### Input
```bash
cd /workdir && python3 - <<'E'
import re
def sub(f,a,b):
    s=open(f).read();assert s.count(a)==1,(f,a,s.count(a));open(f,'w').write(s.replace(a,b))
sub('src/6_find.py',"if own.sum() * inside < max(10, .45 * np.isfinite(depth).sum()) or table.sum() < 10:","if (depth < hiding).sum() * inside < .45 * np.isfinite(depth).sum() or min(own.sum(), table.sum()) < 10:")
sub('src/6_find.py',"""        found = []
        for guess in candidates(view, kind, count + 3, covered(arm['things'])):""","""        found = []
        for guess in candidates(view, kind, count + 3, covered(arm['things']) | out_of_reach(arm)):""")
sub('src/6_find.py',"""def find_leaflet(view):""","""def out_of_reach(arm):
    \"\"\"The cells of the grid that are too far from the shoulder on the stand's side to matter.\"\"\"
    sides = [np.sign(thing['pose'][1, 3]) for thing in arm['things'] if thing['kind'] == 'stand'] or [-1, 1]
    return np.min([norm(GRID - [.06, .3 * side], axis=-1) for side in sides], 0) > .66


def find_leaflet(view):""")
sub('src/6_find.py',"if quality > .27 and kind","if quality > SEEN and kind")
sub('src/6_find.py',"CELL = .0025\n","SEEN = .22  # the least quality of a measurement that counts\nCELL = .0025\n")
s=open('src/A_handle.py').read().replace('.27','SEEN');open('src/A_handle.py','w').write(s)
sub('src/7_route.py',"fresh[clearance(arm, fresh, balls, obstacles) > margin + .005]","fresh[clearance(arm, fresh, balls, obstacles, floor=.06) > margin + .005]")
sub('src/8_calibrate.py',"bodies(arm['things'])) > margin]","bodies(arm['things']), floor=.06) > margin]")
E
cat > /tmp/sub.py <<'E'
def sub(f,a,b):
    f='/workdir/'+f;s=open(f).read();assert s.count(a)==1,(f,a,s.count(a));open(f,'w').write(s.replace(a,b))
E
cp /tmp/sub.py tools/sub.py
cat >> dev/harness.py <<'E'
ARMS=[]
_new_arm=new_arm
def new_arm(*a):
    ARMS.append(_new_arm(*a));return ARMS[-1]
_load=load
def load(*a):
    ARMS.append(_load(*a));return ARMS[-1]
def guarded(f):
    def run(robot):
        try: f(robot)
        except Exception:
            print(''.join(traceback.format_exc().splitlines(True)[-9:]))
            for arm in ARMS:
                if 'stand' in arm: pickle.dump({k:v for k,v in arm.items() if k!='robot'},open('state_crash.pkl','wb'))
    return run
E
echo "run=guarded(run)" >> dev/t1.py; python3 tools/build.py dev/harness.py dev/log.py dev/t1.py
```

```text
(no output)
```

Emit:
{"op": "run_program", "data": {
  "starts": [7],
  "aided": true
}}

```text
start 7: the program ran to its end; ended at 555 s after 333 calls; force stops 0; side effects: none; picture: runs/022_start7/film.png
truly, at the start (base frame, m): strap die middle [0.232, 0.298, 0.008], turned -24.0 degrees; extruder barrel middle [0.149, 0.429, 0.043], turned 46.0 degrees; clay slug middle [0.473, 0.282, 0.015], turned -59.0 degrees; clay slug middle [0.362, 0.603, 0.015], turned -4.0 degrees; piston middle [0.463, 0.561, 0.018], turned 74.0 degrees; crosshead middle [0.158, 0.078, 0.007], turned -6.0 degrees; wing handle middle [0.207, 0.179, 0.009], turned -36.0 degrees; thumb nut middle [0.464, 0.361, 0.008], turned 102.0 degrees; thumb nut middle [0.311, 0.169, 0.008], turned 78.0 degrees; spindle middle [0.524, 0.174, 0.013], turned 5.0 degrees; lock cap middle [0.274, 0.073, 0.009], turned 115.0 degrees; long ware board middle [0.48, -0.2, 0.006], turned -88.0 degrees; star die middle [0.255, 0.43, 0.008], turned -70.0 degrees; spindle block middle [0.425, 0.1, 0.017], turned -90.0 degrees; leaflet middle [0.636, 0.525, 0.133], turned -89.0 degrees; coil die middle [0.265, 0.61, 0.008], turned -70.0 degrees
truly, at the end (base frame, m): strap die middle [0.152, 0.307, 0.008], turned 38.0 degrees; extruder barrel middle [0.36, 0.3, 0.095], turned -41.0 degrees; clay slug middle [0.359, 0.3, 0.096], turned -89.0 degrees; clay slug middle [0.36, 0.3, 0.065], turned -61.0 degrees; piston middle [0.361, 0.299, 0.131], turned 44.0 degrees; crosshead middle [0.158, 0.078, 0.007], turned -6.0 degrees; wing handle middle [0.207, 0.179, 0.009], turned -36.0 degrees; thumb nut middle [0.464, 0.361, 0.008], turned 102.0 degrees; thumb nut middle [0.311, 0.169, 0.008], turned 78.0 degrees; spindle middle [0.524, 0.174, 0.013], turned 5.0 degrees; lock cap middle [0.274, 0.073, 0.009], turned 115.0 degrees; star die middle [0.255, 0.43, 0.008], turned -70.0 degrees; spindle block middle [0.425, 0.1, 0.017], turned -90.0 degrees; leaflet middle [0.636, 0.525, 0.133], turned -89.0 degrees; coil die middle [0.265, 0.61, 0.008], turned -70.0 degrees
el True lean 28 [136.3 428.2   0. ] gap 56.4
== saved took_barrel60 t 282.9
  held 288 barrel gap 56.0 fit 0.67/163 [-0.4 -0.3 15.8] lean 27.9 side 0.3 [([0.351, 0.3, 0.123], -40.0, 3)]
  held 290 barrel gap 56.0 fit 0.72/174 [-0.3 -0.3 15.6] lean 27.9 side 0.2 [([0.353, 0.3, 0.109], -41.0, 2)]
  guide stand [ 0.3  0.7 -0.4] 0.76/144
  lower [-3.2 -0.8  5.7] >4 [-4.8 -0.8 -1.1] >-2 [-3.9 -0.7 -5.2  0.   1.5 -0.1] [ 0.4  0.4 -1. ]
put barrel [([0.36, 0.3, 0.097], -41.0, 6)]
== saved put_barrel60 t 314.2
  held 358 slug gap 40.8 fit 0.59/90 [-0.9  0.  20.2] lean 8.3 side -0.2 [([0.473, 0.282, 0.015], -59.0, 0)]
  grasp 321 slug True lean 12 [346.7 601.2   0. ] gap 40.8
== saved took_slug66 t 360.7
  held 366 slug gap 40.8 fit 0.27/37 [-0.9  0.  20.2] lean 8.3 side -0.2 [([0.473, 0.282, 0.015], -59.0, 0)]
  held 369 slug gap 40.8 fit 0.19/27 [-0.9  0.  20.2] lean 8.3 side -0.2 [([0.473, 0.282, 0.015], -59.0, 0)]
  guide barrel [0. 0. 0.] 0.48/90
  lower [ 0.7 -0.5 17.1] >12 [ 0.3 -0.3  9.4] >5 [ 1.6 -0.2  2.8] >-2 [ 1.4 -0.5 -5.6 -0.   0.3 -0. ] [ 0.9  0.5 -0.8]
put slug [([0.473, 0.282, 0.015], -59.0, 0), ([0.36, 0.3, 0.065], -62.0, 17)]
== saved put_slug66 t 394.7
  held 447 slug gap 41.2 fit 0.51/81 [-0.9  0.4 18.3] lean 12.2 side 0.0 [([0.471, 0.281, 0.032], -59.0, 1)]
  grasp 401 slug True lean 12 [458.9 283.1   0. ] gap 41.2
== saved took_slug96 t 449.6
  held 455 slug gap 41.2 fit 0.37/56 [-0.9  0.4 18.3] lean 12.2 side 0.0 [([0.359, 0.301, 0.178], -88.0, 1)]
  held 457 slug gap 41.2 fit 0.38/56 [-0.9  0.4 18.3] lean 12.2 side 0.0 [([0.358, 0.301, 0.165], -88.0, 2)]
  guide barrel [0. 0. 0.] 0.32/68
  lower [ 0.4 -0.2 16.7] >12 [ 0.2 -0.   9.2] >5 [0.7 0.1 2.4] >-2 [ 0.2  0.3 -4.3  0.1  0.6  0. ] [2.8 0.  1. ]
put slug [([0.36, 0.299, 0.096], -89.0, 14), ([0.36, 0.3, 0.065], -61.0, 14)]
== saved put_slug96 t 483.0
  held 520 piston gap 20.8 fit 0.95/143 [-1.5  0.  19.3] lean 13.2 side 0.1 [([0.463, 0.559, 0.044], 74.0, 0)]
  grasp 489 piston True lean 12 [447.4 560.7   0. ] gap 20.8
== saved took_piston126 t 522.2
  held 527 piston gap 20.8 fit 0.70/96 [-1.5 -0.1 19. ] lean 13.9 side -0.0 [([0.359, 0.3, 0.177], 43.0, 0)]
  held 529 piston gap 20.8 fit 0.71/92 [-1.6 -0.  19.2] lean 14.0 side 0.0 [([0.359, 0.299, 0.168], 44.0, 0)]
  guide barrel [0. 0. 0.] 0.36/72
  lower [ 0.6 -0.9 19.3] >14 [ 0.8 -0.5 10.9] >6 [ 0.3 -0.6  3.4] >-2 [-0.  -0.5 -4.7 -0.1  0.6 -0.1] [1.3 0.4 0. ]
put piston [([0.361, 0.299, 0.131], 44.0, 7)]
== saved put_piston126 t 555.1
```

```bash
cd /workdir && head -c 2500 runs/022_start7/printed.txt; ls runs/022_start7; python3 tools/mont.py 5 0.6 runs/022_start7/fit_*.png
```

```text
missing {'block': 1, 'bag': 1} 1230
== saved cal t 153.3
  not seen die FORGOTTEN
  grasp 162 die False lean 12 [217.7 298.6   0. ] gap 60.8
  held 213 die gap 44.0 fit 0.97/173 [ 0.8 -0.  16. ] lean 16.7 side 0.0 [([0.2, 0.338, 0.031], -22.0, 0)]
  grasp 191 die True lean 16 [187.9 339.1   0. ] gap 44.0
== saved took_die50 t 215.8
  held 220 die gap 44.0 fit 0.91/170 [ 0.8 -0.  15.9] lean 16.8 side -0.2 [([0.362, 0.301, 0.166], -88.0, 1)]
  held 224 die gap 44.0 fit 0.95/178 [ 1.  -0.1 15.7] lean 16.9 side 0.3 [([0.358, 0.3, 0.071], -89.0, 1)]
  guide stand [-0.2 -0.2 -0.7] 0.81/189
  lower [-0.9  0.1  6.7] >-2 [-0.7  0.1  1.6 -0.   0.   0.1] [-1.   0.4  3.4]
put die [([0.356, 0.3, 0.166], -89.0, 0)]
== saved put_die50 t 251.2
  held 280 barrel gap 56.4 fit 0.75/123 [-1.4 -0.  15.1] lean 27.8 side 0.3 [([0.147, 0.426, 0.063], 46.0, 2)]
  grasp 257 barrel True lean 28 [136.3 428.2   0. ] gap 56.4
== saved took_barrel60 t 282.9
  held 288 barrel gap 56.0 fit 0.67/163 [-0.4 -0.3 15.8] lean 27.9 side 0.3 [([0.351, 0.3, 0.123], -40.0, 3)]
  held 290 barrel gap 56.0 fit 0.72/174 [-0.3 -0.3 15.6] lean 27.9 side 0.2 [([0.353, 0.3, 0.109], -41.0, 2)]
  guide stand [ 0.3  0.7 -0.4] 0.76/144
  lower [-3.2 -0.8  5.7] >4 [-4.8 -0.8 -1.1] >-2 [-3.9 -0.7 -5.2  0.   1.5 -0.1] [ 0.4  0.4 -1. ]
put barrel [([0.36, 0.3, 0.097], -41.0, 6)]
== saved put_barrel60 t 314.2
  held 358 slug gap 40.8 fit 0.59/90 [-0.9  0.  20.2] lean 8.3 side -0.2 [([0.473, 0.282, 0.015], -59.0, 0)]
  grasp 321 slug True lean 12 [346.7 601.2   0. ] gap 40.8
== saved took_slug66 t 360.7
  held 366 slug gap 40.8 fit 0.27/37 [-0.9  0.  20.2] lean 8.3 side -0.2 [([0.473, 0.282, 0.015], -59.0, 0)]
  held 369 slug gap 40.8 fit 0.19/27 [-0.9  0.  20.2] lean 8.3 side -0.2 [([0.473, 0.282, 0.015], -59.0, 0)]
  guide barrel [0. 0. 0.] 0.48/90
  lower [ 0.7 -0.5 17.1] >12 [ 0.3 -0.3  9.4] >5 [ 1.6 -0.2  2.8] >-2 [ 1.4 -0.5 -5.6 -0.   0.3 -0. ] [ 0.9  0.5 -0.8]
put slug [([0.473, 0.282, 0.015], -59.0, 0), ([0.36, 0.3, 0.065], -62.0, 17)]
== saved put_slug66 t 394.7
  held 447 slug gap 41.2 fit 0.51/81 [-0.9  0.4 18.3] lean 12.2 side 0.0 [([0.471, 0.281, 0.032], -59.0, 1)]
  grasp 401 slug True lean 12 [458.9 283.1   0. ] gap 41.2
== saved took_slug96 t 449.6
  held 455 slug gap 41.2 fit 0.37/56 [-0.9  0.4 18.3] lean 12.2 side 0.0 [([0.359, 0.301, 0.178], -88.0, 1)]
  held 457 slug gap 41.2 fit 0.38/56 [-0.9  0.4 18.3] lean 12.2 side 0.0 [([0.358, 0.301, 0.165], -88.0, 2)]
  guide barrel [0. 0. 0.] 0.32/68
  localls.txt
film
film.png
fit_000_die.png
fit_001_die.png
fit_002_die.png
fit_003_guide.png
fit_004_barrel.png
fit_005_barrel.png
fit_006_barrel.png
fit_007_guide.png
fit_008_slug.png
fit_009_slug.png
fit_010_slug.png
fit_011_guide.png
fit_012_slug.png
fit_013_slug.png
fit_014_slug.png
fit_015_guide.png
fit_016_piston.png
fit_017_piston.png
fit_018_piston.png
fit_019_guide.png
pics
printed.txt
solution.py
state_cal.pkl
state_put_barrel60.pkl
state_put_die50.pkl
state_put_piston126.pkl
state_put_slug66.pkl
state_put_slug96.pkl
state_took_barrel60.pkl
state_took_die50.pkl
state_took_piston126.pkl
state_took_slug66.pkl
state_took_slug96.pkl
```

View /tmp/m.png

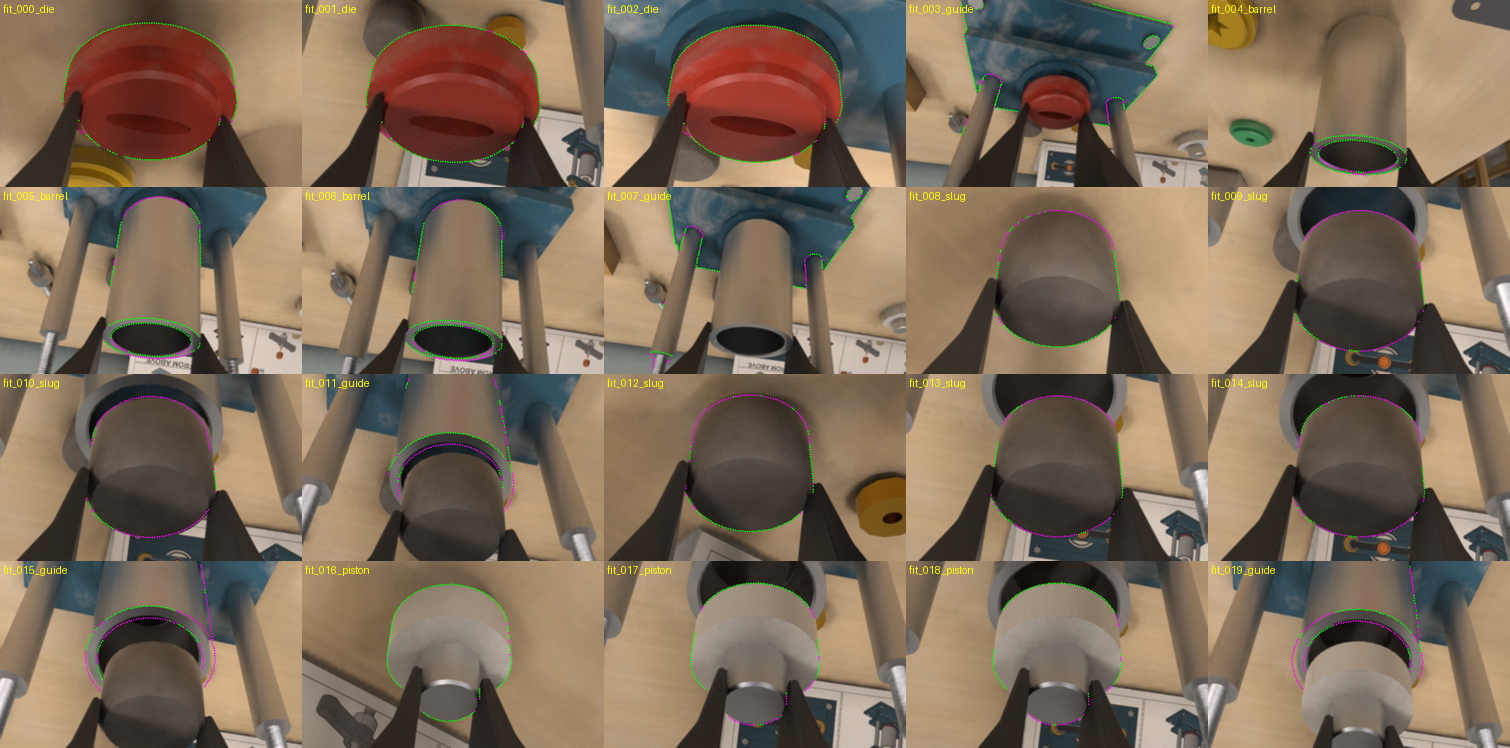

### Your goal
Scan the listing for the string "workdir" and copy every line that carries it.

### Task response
cd /workdir && python3 - <<'E'
    f='/workdir/'+f;s=open(f).read();assert s.count(a)==1,(f,a,s.count(a));open(f,'w').write(s.replace(a,b))
cd /workdir && head -c 2500 runs/022_start7/printed.txt; ls runs/022_start7; python3 tools/mont.py 5 0.6 runs/022_start7/fit_*.png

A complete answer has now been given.